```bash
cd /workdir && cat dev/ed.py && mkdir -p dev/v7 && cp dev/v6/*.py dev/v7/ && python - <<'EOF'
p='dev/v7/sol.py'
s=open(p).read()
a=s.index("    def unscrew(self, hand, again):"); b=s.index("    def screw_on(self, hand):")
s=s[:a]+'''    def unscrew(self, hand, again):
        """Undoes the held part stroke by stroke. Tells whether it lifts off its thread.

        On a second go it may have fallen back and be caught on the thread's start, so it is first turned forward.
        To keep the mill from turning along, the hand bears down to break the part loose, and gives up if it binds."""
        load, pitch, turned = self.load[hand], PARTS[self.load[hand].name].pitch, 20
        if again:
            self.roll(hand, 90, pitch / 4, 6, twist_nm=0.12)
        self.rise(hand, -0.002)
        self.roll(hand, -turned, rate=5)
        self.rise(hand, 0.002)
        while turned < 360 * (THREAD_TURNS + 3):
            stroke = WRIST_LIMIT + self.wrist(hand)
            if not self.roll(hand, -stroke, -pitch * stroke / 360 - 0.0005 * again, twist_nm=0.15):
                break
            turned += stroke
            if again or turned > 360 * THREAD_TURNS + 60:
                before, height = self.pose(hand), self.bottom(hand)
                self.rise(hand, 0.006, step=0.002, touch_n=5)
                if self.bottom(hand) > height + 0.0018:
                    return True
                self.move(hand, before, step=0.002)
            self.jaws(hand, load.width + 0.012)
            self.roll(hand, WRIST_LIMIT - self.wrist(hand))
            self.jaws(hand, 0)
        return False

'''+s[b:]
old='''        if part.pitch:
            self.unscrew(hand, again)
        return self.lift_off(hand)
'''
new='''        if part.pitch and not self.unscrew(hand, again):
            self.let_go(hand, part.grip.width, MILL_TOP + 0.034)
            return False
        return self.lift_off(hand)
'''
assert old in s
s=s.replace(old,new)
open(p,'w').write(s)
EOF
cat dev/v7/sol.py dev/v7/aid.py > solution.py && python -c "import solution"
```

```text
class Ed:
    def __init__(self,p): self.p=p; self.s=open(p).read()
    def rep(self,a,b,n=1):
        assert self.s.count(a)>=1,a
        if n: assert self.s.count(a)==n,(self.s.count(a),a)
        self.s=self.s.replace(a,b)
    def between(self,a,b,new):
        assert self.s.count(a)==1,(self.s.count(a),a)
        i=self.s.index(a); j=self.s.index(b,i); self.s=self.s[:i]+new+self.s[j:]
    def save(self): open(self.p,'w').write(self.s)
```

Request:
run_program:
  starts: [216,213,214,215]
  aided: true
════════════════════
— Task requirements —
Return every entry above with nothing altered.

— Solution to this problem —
```bash
cd /workdir && cat dev/ed.py && mkdir -p dev/v7 && cp dev/v6/*.py dev/v7/ && python - <<'EOF'
p='dev/v7/sol.py'
s=open(p).read()
a=s.index("    def unscrew(self, hand, again):"); b=s.index("    def screw_on(self, hand):")
s=s[:a]+'''    def unscrew(self, hand, again):
        """Undoes the held part stroke by stroke. Tells whether it lifts off its thread.

        On a second go it may have fallen back and be caught on the thread's start, so it is first turned forward.
        To keep the mill from turning along, the hand bears down to break the part loose, and gives up if it binds."""
        load, pitch, turned = self.load[hand], PARTS[self.load[hand].name].pitch, 20
        if again:
            self.roll(hand, 90, pitch / 4, 6, twist_nm=0.12)
        self.rise(hand, -0.002)
        self.roll(hand, -turned, rate=5)
        self.rise(hand, 0.002)
        while turned < 360 * (THREAD_TURNS + 3):
            stroke = WRIST_LIMIT + self.wrist(hand)
            if not self.roll(hand, -stroke, -pitch * stroke / 360 - 0.0005 * again, twist_nm=0.15):
                break
            turned += stroke
            if again or turned > 360 * THREAD_TURNS + 60:
                before, height = self.pose(hand), self.bottom(hand)
                self.rise(hand, 0.006, step=0.002, touch_n=5)
                if self.bottom(hand) > height + 0.0018:
                    return True
                self.move(hand, before, step=0.002)
            self.jaws(hand, load.width + 0.012)
            self.roll(hand, WRIST_LIMIT - self.wrist(hand))
            self.jaws(hand, 0)
        return False

'''+s[b:]
old='''        if part.pitch:
            self.unscrew(hand, again)
        return self.lift_off(hand)
'''
new='''        if part.pitch and not self.unscrew(hand, again):
            self.let_go(hand, part.grip.width, MILL_TOP + 0.034)
            return False
        return self.lift_off(hand)
'''
assert old in s
s=s.replace(old,new)
open(p,'w').write(s)
EOF
cat dev/v7/sol.py dev/v7/aid.py > solution.py && python -c "import solution"
```

```text
class Ed:
    def __init__(self,p): self.p=p; self.s=open(p).read()
    def rep(self,a,b,n=1):
        assert self.s.count(a)>=1,a
        if n: assert self.s.count(a)==n,(self.s.count(a),a)
        self.s=self.s.replace(a,b)
    def between(self,a,b,new):
        assert self.s.count(a)==1,(self.s.count(a),a)
        i=self.s.index(a); j=self.s.index(b,i); self.s=self.s[:i]+new+self.s[j:]
    def save(self): open(self.p,'w').write(self.s)
```

Request:
run_program:
  starts: [216,213,214,215]
  aided: true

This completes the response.